NUMERICAL ANALYSIS ON THE RESPONSES OF UNIMORPH AND BIMORPH PIEZOELECTRIC HARVESTERS IN TIME DOMAIN

Authors

  • YELDA VELI University POLITEHNICA of Bucharest
  • CLAUDIA SĂVESCU Romanian Research and Development Institute for Gas Turbines COMOTI
  • ALEXANDRU M. MOREGA University POLITEHNICA of Bucharest
  • DANIEL COMEAGĂ University POLITEHNICA of Bucharest

DOI:

https://doi.org/10.36801/

Keywords:

energy harvesting, piezoelectric, time response, finite element method

Abstract

The paper presents the assessment of the electric output rendered by a unimorph and a bimorph piezoelectric harvester, with one and respectively two active piezoceramic wafers, by means of numerical simulations. Expected sinusoidal voltages were obtained in time dependent study, with a time step corresponding to the eigenfrequency found after conducting an Eigenfrequency study. The terminal voltages obtained are in agreement with Euler-Bernoulli beam theory and with the distance of the piezoelectric layers from the neutral fibre.
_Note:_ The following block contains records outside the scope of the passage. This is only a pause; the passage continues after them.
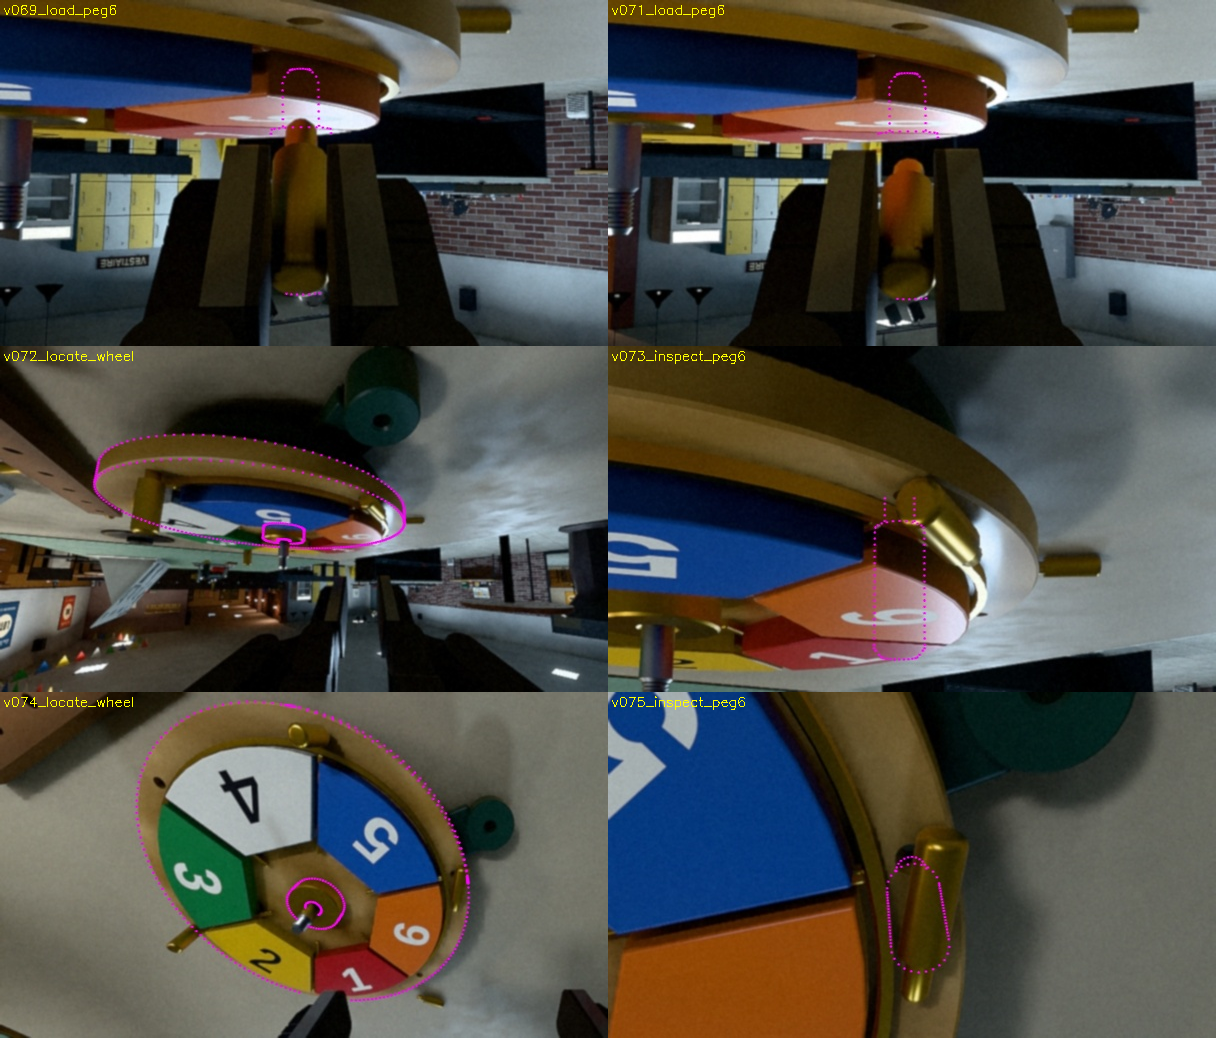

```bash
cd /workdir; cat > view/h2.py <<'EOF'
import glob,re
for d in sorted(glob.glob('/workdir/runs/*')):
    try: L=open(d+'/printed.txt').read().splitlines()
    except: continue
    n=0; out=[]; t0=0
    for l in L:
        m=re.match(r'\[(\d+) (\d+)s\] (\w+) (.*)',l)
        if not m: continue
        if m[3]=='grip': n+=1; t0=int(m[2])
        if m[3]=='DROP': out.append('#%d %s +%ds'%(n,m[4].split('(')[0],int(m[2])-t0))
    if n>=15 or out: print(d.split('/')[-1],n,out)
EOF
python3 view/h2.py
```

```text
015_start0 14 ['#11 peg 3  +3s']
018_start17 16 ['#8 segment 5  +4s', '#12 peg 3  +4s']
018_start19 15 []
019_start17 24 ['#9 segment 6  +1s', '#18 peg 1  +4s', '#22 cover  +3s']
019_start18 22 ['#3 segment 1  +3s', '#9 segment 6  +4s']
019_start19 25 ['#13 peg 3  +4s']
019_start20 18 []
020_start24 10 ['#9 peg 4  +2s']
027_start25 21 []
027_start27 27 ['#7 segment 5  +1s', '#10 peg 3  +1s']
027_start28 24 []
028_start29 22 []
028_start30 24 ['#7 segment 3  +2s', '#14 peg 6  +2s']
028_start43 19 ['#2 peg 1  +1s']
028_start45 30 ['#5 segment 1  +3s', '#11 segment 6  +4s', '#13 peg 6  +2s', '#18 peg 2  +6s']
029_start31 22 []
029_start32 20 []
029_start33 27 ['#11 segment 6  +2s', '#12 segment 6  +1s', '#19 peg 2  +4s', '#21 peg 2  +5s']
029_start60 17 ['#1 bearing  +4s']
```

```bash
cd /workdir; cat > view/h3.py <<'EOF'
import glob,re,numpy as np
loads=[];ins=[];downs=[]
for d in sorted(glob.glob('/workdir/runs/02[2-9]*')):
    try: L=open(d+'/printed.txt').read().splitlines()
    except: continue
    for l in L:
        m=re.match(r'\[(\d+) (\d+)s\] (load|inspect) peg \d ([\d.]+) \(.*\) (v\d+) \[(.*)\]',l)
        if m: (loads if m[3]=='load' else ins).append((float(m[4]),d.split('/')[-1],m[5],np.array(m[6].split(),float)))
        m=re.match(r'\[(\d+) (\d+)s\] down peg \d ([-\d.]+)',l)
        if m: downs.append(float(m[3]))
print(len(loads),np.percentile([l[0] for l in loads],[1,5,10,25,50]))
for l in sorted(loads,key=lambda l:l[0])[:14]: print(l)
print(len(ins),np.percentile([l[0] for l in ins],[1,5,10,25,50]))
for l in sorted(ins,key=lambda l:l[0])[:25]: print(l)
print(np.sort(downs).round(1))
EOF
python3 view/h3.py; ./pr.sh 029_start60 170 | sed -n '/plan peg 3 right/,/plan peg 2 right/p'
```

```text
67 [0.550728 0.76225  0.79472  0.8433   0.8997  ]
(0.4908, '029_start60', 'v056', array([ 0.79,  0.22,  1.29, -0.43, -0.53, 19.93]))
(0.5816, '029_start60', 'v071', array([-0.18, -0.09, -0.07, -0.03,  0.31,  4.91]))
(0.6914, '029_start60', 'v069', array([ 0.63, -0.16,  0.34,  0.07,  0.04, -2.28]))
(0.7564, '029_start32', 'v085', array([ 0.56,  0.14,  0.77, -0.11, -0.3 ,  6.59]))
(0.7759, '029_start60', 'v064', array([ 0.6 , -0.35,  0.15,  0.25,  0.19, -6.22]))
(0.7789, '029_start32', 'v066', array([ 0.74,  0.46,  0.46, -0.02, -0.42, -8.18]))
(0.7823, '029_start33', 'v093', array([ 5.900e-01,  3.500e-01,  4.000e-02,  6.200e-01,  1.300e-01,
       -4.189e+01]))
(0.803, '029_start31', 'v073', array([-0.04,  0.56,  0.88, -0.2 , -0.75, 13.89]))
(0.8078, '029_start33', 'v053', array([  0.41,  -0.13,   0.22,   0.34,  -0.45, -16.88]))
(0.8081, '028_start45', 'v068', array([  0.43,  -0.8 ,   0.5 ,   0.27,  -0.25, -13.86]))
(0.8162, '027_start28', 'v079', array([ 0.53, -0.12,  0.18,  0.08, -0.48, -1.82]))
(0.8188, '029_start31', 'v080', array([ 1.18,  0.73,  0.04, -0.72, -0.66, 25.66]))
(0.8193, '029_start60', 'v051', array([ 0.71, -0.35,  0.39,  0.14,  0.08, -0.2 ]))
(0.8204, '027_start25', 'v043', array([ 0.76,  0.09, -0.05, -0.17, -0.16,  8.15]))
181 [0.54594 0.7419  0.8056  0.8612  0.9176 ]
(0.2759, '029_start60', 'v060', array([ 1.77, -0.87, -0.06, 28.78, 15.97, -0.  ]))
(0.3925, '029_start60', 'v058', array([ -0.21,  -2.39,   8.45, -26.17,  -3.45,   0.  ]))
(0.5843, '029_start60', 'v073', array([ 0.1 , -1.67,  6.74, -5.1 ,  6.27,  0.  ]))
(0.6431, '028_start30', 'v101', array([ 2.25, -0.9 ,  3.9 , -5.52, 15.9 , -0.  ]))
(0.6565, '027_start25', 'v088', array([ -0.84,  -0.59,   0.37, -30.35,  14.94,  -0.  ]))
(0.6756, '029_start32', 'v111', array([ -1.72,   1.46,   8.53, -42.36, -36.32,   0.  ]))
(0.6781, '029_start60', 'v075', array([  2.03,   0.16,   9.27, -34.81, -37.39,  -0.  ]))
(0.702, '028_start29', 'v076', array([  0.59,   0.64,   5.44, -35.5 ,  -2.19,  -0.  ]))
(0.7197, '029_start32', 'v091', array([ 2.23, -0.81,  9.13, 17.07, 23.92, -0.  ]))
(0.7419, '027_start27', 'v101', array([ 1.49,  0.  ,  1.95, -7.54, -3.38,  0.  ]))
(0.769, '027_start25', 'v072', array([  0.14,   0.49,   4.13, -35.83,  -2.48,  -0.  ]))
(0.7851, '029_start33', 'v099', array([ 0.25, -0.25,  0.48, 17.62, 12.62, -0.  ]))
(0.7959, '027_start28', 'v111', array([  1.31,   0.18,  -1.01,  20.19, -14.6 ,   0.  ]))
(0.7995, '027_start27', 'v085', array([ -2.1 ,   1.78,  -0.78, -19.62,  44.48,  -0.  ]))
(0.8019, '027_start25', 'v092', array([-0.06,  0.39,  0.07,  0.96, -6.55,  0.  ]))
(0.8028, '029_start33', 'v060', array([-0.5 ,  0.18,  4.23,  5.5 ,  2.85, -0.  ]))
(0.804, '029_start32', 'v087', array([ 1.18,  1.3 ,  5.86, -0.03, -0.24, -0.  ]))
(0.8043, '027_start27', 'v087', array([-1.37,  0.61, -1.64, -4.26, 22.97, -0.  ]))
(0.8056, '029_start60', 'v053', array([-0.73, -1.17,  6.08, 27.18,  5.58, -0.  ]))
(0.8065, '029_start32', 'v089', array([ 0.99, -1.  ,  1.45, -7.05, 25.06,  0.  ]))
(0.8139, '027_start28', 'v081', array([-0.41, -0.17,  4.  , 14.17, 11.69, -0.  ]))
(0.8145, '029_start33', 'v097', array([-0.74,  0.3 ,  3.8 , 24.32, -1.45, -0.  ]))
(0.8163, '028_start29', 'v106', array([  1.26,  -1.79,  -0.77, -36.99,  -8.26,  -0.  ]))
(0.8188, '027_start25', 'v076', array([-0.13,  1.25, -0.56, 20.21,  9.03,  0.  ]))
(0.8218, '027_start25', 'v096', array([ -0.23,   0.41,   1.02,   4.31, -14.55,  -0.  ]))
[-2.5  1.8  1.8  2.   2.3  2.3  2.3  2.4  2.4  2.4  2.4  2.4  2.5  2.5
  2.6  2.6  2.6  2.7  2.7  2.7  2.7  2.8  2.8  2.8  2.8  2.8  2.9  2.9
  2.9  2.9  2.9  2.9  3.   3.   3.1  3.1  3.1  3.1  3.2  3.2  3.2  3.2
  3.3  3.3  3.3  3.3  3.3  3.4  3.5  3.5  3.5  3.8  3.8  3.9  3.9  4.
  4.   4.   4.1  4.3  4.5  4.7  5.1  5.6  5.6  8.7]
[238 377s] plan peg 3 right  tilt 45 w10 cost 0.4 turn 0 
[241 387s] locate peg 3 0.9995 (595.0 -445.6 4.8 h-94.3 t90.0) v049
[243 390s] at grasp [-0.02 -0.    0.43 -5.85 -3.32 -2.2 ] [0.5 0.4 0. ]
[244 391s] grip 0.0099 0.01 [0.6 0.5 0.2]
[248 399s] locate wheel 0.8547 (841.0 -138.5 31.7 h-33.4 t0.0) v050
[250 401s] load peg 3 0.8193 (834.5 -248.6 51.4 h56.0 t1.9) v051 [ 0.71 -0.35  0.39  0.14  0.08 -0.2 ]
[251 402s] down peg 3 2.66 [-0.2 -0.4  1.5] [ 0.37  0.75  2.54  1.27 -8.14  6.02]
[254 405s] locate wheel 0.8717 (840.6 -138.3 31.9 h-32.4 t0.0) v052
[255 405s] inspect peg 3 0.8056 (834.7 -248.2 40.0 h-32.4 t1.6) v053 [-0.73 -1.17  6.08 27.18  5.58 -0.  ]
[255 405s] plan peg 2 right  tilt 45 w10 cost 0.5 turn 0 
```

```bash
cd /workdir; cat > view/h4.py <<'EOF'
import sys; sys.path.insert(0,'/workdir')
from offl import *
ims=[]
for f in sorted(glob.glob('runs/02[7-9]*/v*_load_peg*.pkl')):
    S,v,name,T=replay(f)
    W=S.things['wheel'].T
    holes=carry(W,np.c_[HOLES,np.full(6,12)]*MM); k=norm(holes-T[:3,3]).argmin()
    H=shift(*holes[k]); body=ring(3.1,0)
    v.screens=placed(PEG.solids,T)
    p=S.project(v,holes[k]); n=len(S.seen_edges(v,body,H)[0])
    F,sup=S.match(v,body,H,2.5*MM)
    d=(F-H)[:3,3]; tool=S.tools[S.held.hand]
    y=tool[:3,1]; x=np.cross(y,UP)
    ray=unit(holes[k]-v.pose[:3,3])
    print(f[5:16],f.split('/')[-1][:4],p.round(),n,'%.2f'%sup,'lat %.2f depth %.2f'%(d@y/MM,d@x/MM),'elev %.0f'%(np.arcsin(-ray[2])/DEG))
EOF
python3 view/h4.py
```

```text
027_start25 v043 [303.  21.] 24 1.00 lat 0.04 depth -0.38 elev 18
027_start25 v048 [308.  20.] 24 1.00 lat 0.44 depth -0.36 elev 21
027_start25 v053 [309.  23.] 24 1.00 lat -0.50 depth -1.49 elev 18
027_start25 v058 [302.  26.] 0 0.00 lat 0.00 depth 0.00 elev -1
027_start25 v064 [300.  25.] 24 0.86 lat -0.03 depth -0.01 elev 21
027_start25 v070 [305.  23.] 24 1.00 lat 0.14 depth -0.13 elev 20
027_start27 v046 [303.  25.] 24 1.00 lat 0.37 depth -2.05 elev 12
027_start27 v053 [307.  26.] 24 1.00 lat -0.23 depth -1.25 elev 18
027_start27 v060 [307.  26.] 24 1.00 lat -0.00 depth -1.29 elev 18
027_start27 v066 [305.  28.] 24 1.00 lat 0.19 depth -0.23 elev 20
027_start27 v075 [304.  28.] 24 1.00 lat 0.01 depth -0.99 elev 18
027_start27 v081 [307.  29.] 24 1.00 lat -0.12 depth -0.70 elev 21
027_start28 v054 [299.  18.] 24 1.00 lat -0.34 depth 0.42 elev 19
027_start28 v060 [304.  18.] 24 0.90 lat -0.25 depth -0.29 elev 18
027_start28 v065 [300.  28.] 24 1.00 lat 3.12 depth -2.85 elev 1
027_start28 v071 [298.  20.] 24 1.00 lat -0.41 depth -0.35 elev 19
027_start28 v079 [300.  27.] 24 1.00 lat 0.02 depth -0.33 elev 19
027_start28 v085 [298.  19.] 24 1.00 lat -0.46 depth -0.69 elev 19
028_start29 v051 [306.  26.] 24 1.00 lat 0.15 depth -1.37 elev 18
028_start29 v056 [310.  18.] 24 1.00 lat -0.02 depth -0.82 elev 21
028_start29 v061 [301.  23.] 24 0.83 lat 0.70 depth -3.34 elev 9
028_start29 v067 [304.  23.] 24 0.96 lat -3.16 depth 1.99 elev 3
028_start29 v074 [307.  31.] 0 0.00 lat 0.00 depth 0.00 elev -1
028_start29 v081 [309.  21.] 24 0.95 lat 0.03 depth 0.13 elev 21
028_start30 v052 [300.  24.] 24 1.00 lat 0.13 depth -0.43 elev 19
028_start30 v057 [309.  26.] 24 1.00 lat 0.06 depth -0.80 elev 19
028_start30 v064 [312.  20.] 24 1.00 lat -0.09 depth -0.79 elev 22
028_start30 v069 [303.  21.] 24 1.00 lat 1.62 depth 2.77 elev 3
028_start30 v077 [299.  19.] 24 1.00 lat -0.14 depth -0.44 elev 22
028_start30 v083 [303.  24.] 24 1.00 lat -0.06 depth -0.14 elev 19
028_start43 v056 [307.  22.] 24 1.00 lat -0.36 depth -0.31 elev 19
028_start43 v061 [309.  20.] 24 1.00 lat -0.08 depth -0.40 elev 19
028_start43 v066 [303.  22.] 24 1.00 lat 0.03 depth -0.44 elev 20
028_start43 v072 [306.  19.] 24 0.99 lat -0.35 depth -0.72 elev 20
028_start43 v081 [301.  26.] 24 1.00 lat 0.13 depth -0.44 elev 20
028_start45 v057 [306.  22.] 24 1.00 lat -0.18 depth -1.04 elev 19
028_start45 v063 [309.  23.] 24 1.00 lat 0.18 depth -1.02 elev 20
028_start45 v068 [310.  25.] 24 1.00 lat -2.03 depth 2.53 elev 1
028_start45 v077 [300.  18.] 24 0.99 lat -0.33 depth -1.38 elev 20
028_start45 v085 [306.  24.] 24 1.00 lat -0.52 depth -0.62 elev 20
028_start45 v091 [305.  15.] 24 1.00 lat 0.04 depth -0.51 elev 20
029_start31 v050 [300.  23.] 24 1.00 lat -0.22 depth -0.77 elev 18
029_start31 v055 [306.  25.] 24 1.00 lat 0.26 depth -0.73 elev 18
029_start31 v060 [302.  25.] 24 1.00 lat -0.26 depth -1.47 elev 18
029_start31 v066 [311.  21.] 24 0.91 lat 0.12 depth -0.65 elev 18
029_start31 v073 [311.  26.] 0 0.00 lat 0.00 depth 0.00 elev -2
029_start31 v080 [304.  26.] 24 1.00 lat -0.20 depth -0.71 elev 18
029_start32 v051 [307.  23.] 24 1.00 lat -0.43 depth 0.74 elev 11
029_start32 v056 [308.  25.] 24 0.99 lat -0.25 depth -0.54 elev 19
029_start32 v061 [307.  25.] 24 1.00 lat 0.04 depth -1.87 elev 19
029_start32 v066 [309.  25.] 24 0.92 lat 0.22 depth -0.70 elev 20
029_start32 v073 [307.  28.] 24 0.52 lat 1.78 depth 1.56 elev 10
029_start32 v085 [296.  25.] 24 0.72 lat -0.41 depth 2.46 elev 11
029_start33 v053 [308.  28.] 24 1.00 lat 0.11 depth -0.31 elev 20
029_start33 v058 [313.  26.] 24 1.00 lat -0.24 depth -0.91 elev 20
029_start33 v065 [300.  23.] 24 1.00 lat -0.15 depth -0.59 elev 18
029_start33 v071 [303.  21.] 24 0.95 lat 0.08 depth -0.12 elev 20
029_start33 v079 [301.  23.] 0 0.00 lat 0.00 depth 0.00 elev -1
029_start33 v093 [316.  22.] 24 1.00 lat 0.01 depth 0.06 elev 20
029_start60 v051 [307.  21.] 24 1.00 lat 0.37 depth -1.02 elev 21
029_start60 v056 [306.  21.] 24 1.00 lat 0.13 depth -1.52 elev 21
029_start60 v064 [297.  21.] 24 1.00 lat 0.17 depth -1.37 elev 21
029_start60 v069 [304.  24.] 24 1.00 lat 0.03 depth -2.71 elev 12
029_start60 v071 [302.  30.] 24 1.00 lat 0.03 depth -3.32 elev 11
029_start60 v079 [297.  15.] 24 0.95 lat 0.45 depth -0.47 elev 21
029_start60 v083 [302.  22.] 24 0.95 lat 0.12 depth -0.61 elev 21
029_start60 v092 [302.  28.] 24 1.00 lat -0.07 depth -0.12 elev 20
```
If Electrical Circuit physics is to be added to form a closed internal circuit, a single unified sinusoidal voltage response should be obtained, coinciding with the input vibration signal. The independent voltages of the layers of a piezoelectric structure with more than one layer (usually two or four layers) cannot be observed experimentally, as a harvester has only two terminals which pick the overall electric response from all the layers, giving a single alternating voltage output.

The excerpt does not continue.